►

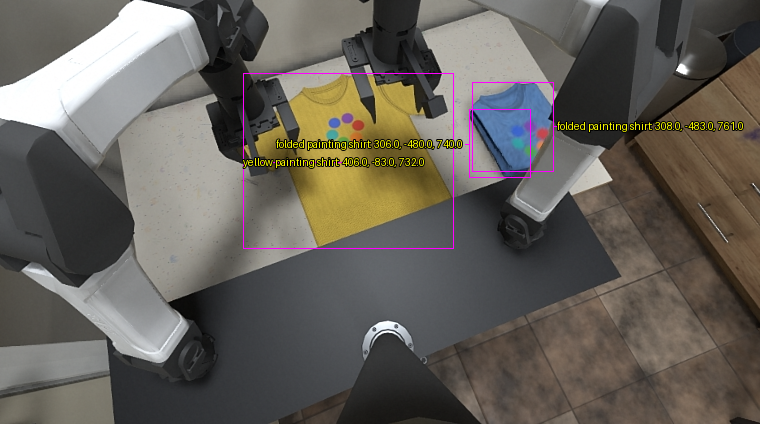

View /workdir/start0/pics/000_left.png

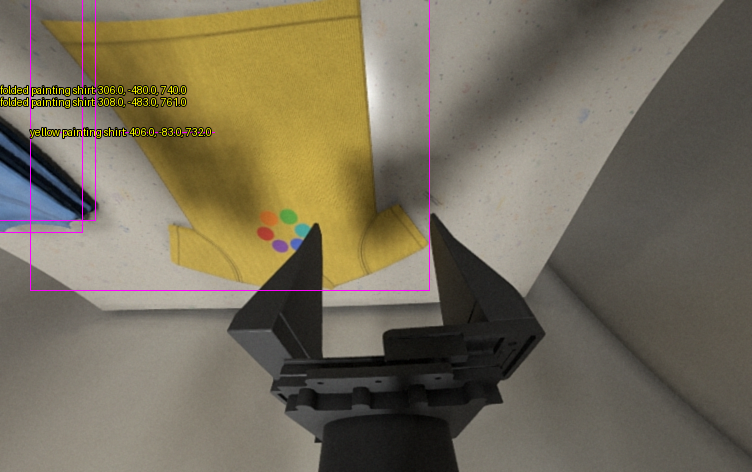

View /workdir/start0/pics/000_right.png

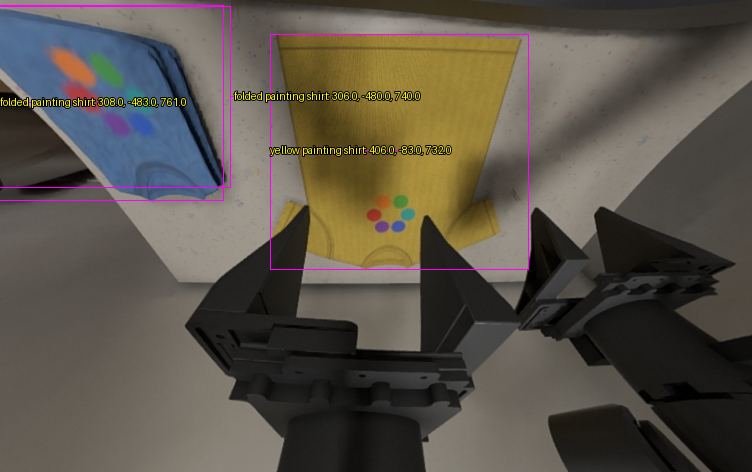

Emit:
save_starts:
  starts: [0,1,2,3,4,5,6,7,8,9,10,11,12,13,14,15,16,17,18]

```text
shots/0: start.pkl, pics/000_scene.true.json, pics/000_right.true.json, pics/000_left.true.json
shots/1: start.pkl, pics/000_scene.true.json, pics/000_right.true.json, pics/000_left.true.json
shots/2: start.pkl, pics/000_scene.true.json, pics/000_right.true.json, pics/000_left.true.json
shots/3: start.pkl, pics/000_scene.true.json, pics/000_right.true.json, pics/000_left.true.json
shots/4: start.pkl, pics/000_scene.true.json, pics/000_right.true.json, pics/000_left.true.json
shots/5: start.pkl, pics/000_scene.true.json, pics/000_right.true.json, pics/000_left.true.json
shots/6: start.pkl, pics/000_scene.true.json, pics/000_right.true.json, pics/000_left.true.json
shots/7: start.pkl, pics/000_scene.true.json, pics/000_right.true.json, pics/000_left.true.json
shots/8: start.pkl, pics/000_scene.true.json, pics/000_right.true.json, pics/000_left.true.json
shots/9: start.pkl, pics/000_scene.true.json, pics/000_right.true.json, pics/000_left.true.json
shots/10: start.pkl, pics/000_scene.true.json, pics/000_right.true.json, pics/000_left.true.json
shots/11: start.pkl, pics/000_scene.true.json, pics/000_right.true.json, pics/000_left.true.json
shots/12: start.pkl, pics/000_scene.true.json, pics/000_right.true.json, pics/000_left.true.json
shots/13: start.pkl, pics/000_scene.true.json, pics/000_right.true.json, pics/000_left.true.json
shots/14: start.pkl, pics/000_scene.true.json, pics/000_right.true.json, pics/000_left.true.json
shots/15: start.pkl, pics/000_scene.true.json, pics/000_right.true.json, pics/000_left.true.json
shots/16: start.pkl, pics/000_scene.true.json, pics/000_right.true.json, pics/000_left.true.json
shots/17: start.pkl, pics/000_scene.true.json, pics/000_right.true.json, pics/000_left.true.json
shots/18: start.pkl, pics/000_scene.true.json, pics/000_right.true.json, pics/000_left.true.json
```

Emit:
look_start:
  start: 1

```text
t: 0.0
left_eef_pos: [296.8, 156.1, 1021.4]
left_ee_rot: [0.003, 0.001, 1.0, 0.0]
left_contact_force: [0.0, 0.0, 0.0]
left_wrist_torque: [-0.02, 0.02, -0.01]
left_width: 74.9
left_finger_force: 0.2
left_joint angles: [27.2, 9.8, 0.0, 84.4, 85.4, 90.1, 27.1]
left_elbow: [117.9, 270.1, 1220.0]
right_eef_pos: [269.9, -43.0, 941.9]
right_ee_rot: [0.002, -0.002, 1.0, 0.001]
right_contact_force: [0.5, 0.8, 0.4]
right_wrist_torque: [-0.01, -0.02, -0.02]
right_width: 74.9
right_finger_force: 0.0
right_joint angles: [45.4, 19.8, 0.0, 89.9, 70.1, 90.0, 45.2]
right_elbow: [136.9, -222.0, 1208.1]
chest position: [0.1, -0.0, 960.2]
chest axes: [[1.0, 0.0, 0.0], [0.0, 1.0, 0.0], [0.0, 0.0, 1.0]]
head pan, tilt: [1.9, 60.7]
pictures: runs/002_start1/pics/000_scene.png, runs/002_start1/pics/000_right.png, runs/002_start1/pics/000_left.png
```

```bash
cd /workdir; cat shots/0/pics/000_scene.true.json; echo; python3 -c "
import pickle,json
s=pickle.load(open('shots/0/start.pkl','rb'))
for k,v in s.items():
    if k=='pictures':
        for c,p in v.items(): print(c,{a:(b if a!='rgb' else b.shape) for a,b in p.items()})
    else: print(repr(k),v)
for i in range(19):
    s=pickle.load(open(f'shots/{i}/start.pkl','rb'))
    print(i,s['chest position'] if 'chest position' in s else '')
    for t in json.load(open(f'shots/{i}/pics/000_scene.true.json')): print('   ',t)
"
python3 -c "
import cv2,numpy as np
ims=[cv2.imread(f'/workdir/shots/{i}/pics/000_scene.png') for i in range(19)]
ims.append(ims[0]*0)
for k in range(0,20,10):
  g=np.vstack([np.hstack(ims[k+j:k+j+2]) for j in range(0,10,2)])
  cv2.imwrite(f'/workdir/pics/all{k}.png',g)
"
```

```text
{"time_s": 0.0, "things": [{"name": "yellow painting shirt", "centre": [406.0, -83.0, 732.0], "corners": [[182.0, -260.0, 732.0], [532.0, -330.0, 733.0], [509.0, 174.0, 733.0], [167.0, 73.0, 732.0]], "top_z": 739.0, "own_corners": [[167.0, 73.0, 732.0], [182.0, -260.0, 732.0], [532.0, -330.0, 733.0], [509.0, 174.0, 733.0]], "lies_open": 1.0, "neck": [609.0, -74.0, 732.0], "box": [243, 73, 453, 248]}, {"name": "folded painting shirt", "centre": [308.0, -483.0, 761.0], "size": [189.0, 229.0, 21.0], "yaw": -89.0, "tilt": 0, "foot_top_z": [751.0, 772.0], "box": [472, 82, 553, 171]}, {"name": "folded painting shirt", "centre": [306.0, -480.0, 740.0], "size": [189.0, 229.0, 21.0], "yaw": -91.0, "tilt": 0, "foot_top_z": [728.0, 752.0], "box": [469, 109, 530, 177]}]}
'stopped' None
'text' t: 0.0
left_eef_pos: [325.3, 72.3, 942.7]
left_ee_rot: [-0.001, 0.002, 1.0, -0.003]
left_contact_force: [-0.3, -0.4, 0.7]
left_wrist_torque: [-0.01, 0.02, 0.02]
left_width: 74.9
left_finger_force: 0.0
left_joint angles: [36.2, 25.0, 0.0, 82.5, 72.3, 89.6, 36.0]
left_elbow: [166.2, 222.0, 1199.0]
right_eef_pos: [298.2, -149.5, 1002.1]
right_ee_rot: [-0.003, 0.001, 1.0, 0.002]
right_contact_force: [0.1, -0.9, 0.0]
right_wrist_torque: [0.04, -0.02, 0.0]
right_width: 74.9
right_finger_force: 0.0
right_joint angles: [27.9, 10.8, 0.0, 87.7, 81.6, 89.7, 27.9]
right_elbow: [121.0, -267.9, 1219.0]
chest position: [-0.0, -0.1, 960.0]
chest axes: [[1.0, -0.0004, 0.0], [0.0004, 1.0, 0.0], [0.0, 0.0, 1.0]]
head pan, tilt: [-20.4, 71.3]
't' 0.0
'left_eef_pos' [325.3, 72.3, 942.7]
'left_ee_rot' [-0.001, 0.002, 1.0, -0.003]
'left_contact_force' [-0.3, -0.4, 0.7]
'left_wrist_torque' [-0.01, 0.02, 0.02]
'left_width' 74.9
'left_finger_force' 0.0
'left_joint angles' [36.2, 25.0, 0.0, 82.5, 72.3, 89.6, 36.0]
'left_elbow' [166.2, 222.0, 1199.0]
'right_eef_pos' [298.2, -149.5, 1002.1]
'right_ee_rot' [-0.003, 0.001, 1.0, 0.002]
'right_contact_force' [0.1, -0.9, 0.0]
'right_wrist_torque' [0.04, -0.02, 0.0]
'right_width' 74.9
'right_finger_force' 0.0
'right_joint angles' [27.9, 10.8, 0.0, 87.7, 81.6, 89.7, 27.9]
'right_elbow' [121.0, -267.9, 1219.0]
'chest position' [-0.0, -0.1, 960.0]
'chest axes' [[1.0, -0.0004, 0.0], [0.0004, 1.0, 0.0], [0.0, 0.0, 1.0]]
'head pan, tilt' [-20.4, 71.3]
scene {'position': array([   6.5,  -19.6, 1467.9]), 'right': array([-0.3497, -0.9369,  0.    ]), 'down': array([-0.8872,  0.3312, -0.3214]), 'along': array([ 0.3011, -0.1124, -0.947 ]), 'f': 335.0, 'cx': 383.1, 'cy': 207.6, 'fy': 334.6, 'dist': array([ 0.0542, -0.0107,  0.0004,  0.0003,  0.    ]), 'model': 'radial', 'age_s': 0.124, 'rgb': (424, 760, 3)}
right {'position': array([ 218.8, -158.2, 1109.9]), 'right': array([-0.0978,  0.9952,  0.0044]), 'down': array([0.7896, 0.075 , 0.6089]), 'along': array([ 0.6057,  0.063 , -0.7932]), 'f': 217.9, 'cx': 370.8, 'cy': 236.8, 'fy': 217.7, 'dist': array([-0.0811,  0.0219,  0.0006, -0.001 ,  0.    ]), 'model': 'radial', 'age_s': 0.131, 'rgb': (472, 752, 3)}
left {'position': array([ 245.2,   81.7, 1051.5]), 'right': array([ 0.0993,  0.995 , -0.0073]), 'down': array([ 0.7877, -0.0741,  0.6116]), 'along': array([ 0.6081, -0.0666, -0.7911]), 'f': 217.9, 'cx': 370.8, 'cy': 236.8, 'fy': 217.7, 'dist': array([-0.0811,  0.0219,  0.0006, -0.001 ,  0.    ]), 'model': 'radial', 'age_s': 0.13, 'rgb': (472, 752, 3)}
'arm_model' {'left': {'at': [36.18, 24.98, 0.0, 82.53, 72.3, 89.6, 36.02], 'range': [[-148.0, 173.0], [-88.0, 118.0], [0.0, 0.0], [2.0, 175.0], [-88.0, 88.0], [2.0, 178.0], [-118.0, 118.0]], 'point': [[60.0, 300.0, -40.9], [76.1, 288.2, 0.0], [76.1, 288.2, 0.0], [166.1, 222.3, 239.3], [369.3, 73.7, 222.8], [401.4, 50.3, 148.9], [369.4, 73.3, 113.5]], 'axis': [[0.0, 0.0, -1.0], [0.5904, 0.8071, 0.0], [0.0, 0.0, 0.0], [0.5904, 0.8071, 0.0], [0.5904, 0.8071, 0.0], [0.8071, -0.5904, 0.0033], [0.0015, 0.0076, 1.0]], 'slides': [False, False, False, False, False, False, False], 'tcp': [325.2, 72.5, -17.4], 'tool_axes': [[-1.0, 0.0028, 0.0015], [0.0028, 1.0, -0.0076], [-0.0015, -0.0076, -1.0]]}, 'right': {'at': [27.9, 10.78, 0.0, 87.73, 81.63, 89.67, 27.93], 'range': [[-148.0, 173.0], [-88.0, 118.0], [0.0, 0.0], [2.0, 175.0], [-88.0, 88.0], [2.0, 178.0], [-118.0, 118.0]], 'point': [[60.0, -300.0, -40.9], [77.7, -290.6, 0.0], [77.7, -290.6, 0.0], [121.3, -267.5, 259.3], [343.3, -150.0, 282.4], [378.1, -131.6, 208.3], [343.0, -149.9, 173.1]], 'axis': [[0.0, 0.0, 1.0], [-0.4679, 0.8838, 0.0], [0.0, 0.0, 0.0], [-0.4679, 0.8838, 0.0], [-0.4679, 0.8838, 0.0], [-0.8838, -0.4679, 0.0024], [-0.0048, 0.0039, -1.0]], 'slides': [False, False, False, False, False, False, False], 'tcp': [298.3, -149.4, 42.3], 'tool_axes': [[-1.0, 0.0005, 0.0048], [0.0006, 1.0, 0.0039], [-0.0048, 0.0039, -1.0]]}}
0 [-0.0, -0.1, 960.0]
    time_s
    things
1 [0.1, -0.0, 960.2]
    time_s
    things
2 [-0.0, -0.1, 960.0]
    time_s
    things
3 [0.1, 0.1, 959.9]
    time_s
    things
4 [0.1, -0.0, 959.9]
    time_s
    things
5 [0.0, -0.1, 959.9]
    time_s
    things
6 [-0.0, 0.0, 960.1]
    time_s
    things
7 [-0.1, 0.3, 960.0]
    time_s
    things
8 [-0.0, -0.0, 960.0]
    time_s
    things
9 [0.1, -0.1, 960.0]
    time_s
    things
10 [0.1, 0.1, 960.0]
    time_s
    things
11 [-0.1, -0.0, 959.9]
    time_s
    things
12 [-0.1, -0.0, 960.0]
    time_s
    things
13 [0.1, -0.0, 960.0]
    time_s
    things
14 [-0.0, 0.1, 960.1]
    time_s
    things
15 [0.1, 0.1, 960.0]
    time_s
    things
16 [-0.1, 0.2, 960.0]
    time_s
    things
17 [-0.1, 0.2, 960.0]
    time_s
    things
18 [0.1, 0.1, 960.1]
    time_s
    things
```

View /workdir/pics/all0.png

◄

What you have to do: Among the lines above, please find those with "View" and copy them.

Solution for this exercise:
View /workdir/start0/pics/000_left.png
View /workdir/start0/pics/000_right.png
View /workdir/pics/all0.png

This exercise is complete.